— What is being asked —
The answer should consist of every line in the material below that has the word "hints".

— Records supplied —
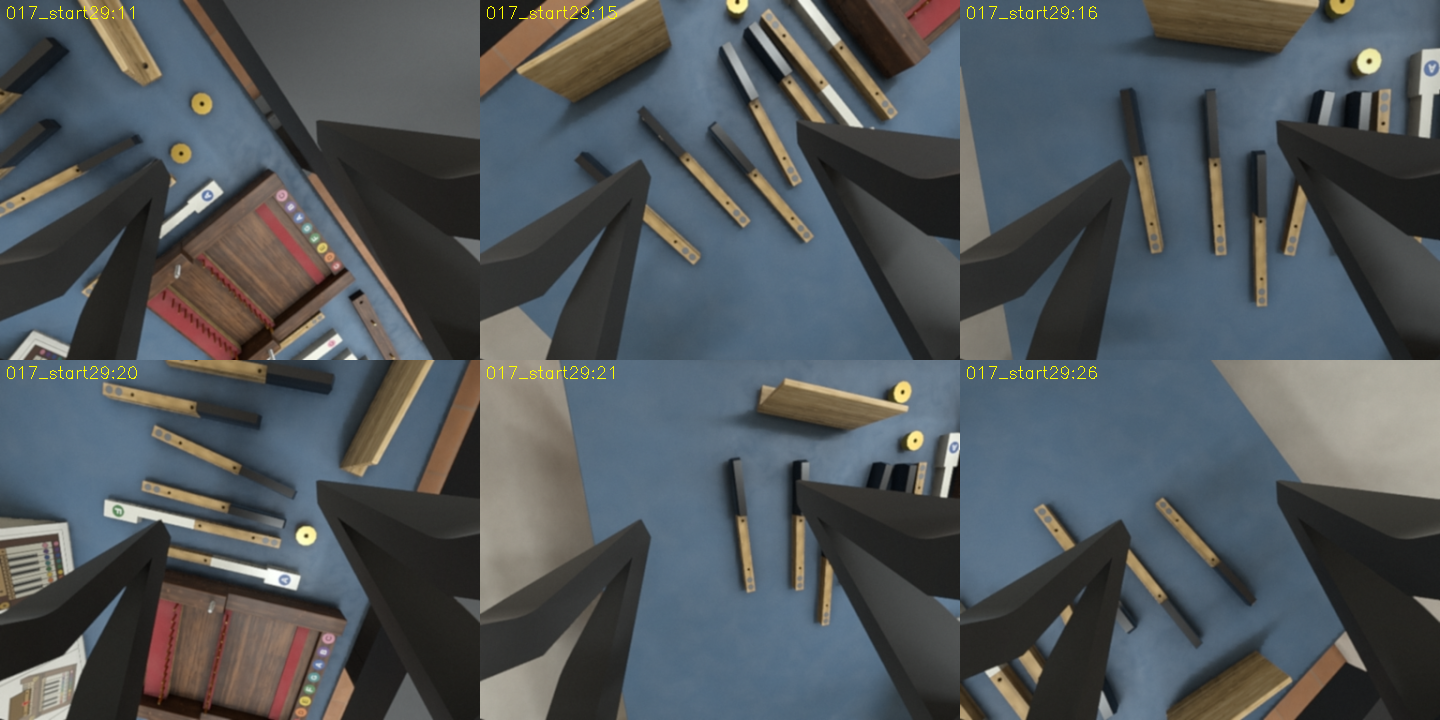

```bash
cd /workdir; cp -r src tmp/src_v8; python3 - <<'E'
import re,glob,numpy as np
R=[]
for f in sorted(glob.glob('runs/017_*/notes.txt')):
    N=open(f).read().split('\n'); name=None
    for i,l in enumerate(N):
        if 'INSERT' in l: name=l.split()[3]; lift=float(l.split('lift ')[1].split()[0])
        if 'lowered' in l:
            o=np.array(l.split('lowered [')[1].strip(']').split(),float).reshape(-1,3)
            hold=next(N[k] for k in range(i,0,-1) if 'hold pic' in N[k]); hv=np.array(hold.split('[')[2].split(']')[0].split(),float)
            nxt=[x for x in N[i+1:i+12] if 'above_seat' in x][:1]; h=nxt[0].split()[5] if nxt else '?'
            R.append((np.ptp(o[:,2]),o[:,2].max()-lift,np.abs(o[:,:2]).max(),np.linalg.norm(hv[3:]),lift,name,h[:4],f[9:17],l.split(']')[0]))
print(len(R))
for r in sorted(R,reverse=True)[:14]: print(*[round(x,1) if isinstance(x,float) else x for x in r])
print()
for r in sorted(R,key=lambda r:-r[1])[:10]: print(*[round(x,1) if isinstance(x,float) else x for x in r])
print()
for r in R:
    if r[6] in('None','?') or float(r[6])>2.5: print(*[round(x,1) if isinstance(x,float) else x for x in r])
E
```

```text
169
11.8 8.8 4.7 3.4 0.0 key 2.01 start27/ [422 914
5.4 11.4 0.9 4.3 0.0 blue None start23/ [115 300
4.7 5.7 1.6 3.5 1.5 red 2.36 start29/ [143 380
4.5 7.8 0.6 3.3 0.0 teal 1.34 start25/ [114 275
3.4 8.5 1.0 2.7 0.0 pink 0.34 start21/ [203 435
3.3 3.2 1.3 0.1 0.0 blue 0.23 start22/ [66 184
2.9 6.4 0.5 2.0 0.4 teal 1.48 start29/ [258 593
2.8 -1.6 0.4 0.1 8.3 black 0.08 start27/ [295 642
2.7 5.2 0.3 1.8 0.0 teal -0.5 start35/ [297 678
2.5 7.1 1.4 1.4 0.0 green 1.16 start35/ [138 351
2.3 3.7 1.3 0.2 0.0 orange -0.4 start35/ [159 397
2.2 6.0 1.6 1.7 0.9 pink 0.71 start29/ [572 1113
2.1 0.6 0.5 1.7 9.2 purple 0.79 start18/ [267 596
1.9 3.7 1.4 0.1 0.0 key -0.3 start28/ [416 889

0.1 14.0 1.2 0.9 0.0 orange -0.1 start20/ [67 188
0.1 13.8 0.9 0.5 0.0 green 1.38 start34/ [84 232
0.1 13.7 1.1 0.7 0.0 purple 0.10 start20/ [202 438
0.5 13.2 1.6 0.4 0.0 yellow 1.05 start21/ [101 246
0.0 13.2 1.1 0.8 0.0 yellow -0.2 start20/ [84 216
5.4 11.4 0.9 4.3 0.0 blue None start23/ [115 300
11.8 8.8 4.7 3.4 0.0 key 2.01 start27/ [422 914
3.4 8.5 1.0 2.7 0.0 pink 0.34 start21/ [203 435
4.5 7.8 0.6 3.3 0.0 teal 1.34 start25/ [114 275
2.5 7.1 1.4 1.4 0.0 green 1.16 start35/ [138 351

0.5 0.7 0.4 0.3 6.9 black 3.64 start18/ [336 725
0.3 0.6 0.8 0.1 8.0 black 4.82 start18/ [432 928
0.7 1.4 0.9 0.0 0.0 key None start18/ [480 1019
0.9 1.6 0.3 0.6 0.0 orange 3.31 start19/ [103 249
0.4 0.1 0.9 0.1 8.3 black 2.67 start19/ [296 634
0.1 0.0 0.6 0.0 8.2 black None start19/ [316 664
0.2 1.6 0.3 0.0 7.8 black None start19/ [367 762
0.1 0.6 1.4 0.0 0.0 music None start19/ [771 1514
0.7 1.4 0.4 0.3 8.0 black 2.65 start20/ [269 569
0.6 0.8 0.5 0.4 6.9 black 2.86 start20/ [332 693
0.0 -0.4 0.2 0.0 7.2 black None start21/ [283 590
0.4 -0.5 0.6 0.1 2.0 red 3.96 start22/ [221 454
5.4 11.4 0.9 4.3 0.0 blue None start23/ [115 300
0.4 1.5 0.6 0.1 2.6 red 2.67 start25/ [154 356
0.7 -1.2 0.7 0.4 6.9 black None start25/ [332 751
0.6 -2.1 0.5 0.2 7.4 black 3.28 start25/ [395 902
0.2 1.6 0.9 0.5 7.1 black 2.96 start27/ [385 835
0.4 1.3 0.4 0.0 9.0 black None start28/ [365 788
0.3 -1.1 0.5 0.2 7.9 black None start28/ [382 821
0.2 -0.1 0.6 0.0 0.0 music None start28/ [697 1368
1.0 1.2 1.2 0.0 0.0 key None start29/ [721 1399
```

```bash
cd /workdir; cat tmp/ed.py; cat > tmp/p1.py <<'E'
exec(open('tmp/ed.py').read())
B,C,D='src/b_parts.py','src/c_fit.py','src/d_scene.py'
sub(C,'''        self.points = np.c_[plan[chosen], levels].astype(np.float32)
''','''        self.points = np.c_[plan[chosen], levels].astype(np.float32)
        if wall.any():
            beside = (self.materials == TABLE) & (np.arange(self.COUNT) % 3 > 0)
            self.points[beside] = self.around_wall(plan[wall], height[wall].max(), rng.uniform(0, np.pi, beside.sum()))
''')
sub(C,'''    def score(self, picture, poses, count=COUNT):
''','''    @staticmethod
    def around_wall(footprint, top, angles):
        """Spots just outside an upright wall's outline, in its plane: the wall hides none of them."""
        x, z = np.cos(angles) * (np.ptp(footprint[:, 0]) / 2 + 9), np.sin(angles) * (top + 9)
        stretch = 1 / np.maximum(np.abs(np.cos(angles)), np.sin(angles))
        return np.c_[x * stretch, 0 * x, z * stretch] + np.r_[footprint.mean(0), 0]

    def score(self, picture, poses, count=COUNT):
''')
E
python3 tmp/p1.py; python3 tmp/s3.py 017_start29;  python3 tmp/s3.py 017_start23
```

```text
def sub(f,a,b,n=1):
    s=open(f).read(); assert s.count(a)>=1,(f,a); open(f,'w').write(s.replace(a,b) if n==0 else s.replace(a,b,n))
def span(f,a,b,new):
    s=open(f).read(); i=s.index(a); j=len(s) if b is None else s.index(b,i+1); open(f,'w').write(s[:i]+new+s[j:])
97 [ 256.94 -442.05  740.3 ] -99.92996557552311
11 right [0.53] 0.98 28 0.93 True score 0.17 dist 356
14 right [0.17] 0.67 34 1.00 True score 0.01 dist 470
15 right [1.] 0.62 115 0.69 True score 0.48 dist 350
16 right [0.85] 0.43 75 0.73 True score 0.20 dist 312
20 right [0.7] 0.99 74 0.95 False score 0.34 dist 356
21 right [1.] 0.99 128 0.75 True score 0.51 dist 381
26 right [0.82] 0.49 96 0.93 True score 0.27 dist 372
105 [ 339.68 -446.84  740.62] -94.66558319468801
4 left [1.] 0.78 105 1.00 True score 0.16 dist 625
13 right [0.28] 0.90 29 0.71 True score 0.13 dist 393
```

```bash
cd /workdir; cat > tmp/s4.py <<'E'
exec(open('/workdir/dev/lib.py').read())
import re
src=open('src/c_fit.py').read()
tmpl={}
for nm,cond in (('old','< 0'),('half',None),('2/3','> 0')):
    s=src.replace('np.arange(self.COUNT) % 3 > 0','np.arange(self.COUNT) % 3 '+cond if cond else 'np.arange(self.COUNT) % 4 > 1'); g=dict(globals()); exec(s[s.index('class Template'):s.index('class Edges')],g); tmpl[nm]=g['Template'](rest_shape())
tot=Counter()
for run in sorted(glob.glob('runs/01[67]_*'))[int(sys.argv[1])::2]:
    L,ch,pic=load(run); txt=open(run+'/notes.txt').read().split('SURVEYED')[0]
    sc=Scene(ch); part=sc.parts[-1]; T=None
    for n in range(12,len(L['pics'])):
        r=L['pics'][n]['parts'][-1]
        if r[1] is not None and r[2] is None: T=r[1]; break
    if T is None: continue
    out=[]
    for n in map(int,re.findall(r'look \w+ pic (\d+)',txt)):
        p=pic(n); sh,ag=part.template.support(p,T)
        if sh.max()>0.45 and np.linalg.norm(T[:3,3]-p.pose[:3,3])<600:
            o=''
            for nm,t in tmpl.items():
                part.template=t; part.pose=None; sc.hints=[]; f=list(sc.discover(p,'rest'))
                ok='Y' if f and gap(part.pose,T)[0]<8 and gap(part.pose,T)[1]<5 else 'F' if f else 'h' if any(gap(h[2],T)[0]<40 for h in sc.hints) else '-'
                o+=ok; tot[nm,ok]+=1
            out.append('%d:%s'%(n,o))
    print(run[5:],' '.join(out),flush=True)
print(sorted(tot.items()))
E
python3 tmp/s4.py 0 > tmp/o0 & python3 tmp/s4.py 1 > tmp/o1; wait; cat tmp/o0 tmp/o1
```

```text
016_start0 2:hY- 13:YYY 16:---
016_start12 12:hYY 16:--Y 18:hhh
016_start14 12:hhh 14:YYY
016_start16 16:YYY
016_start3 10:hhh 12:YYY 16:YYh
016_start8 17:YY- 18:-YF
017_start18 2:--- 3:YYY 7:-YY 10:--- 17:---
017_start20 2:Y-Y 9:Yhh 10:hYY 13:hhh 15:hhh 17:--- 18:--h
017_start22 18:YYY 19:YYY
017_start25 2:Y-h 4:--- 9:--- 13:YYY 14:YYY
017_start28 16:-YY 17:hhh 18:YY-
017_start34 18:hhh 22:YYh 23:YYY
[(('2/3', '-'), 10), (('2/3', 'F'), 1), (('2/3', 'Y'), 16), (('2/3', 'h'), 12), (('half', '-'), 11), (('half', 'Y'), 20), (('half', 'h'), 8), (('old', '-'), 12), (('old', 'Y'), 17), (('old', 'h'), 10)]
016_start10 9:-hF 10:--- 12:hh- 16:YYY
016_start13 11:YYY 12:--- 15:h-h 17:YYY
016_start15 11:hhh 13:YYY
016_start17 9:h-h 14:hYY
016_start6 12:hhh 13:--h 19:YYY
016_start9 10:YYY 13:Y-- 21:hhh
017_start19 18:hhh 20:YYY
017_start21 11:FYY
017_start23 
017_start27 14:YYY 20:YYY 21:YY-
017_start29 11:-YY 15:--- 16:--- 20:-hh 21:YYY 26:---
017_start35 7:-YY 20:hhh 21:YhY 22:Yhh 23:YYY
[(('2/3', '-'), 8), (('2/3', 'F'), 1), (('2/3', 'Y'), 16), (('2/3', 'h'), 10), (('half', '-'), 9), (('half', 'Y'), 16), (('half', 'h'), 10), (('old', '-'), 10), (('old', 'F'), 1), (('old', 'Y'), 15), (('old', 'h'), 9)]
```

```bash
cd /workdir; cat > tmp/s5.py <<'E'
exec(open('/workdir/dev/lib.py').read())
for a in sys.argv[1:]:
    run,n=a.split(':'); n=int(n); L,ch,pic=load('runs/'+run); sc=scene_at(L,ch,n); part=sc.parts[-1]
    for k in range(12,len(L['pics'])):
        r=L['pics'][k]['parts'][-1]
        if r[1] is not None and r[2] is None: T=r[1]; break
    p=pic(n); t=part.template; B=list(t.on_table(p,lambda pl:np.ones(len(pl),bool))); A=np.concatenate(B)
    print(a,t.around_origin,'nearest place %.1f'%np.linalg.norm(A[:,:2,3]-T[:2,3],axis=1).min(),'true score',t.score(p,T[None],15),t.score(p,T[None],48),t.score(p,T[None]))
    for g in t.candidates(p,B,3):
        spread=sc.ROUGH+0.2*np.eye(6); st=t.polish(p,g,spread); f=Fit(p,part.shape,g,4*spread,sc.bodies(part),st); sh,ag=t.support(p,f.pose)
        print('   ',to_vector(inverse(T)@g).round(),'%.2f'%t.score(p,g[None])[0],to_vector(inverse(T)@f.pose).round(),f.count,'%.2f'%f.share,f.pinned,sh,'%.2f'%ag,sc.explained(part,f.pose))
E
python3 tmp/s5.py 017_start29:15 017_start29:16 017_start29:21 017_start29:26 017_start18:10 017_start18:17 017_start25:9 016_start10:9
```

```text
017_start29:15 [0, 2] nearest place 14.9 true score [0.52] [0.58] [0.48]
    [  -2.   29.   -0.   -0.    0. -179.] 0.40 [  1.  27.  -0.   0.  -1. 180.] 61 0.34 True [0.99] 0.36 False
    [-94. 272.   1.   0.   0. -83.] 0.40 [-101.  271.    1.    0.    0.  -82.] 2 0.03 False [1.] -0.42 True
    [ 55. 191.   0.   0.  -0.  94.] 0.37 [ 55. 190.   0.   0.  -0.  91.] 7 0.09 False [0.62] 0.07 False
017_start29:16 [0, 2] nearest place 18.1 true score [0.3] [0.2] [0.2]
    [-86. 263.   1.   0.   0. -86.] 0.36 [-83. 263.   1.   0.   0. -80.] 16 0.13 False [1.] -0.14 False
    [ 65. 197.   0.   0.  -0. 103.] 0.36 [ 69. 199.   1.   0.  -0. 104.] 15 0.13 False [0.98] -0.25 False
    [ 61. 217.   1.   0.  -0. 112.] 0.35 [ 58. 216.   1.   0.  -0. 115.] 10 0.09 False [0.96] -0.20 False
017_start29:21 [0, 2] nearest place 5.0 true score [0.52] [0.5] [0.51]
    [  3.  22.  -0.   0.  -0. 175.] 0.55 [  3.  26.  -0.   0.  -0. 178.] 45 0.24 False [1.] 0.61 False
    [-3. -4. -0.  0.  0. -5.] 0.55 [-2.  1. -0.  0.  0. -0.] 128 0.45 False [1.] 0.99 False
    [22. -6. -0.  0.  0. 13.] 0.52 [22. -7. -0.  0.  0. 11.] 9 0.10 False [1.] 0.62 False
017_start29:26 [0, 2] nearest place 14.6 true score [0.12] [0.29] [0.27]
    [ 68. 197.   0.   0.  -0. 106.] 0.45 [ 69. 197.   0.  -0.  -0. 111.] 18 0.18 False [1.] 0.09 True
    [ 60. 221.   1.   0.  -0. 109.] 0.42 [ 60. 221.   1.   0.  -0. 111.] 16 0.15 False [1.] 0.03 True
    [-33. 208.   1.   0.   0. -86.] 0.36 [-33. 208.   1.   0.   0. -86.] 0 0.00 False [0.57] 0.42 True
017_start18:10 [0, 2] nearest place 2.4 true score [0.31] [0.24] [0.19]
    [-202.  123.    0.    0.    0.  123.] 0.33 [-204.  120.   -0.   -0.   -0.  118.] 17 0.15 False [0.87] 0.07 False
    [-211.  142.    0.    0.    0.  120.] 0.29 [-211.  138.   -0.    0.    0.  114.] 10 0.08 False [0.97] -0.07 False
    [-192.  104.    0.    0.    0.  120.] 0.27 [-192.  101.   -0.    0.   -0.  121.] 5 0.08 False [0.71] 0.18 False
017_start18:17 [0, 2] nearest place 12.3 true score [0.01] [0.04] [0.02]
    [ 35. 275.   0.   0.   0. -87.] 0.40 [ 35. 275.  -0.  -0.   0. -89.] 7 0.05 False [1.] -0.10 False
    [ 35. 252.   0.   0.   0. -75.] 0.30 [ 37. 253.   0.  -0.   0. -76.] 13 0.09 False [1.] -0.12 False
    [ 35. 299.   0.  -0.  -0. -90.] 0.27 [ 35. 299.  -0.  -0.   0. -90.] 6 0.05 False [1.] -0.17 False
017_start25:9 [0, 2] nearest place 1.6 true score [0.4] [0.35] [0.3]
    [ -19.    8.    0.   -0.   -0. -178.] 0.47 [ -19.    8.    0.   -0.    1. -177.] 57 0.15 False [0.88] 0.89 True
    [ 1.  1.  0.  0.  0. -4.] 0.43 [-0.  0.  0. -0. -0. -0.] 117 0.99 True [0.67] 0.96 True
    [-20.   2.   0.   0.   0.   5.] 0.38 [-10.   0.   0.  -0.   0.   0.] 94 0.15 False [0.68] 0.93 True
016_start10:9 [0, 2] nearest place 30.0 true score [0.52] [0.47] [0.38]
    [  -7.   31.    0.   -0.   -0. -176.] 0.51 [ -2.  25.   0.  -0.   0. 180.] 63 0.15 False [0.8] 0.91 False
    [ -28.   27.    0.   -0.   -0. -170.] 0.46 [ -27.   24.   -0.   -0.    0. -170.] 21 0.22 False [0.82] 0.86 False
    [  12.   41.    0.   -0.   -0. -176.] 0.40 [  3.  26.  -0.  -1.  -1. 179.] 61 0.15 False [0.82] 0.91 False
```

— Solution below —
                part.template=t; part.pose=None; sc.hints=[]; f=list(sc.discover(p,'rest'))
                ok='Y' if f and gap(part.pose,T)[0]<8 and gap(part.pose,T)[1]<5 else 'F' if f else 'h' if any(gap(h[2],T)[0]<40 for h in sc.hints) else '-'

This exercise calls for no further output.